中国の「借り物の民主主義」に失望した国民は、中国で金儲けをして、西側に移住し、そこで民主主義を楽しみたい。この発想は、今や中国人の常識である。

一般の日本人にこの感覚は理解できないだろう。だが、実は、中国と付き合っている日本人商社マンにも、「中国は金儲けの場所、住む場所ではない」と考える人は多い。なぜ「そういう場」だと考えるようになるのだろうか。

おそらく、今の中国には理想主義が育ちにくい土壌があるのだ。実は過去から蓄積した文化や文明はものすごいはずなのだが、今の中国にはあまり残っていない。自然破壊を続けてきた結果、はげ山しか残っていないように、である。

現代中国の実質的歴史は、1949年からの60年ちょっとしかないのだが、この間、共産主義革命と文化大革命は、中国のあらゆる信仰・原則・道徳を壊し去った。その結果、現在の中国は、物質と金銭でしか計れないような、浅ましい文化が形成されたのではないか。

中国のエリートや官僚の多くは、接待・会食・飲み会で身体を壊すまで浪費を続けている。自分ではわかっていても麻薬のように繰り返し、ひたすら毎日を過ごしている、そんな国家なのだ。彼らは、心が貧困であることは、むろんわかってはいる。
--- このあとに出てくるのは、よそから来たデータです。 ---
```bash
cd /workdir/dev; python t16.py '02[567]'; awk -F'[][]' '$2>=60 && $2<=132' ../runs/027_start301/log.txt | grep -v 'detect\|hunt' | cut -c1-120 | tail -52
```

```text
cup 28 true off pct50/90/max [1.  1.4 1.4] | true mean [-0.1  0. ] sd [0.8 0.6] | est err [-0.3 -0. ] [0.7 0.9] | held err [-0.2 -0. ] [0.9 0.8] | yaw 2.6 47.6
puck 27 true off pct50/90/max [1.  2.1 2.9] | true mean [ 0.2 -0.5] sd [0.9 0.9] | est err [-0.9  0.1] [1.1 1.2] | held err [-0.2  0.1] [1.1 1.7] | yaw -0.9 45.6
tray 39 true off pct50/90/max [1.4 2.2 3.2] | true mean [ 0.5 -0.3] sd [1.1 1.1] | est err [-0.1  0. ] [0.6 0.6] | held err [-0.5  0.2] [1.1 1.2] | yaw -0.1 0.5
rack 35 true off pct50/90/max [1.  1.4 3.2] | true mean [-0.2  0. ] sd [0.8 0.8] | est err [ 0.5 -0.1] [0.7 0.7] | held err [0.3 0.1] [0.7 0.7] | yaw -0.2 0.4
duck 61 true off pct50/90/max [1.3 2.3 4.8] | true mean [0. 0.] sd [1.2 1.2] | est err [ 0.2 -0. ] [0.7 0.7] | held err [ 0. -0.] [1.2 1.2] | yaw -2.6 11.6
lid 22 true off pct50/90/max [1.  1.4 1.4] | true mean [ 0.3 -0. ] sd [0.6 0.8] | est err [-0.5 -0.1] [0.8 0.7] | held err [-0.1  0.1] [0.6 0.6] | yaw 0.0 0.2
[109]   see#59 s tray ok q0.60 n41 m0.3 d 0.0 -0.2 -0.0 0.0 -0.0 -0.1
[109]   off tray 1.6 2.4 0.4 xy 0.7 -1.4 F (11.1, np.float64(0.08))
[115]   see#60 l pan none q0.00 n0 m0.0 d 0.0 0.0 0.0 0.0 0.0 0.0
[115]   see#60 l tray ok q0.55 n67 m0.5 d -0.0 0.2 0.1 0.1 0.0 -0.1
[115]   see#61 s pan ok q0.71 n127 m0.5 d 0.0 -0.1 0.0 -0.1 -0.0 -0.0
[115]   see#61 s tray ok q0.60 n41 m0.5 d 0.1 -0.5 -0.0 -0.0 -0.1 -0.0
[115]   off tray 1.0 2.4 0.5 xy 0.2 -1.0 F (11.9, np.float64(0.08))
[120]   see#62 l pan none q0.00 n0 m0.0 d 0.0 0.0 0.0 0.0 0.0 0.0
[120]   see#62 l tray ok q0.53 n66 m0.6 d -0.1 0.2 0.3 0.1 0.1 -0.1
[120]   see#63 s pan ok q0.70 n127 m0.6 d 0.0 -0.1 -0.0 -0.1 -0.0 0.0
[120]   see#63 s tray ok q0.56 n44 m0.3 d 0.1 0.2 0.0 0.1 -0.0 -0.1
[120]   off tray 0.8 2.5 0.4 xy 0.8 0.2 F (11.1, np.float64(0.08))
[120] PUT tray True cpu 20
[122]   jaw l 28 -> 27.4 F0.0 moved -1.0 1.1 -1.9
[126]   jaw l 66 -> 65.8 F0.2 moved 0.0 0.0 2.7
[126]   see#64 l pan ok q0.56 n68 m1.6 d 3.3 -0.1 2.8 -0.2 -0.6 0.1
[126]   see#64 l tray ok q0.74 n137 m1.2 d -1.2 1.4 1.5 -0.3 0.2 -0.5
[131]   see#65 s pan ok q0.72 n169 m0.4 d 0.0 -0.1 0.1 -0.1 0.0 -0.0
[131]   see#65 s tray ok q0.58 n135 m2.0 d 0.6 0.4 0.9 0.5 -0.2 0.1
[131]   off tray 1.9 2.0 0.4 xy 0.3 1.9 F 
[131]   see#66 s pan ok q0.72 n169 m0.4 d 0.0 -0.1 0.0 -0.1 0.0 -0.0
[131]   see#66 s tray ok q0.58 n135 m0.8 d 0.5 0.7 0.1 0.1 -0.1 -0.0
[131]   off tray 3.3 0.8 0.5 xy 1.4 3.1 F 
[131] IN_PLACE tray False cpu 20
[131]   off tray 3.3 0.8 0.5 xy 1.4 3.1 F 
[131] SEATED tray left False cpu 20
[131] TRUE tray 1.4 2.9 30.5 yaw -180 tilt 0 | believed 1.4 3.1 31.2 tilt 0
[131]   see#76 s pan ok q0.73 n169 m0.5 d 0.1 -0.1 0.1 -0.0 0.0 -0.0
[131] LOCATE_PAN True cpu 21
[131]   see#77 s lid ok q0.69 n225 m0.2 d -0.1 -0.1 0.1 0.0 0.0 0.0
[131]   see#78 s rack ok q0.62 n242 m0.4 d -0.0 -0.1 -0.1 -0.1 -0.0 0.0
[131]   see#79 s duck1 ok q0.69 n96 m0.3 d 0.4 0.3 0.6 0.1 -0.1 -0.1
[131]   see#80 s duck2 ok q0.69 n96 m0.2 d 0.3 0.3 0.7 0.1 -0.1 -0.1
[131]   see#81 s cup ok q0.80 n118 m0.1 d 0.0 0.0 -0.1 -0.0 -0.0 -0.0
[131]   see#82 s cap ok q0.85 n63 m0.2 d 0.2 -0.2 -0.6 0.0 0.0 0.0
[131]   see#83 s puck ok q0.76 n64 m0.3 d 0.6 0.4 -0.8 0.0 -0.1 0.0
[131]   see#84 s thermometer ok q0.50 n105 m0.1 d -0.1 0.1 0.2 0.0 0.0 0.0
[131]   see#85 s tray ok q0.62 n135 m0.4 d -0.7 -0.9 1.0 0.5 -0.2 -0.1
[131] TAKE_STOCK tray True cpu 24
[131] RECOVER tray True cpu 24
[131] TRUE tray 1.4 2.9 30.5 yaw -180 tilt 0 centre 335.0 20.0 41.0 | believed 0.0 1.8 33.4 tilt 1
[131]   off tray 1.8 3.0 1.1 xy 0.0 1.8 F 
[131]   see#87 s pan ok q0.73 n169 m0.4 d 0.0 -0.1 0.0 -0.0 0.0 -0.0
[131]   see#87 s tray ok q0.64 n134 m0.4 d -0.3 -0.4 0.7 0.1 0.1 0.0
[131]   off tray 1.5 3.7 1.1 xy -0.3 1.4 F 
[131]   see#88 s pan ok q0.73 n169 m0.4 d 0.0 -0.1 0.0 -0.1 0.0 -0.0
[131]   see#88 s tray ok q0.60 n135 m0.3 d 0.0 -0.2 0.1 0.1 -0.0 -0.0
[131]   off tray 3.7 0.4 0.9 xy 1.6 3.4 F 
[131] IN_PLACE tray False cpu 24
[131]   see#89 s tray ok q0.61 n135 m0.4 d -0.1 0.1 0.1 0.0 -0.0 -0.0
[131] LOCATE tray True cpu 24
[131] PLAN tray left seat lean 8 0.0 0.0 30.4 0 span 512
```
だが辞められないのが実態である。「いつ今の体制が消えてなくなるのか」を考えてしまうと、現世利益に身を任せるか、資産を隠して海外に高飛びするかしか選択肢は残っていないのだ。

必要以上の接待や会食は、単なる見栄ではなく、単に「組織や国家なら、浪費をしても問題はない」と考えているだけなのだ。私は、ひと昔前は中国の官僚の給料が少ないからそうなったのかと思っていたが、どうやら今の中国は、国家規模で欲望に振り回されているように見える。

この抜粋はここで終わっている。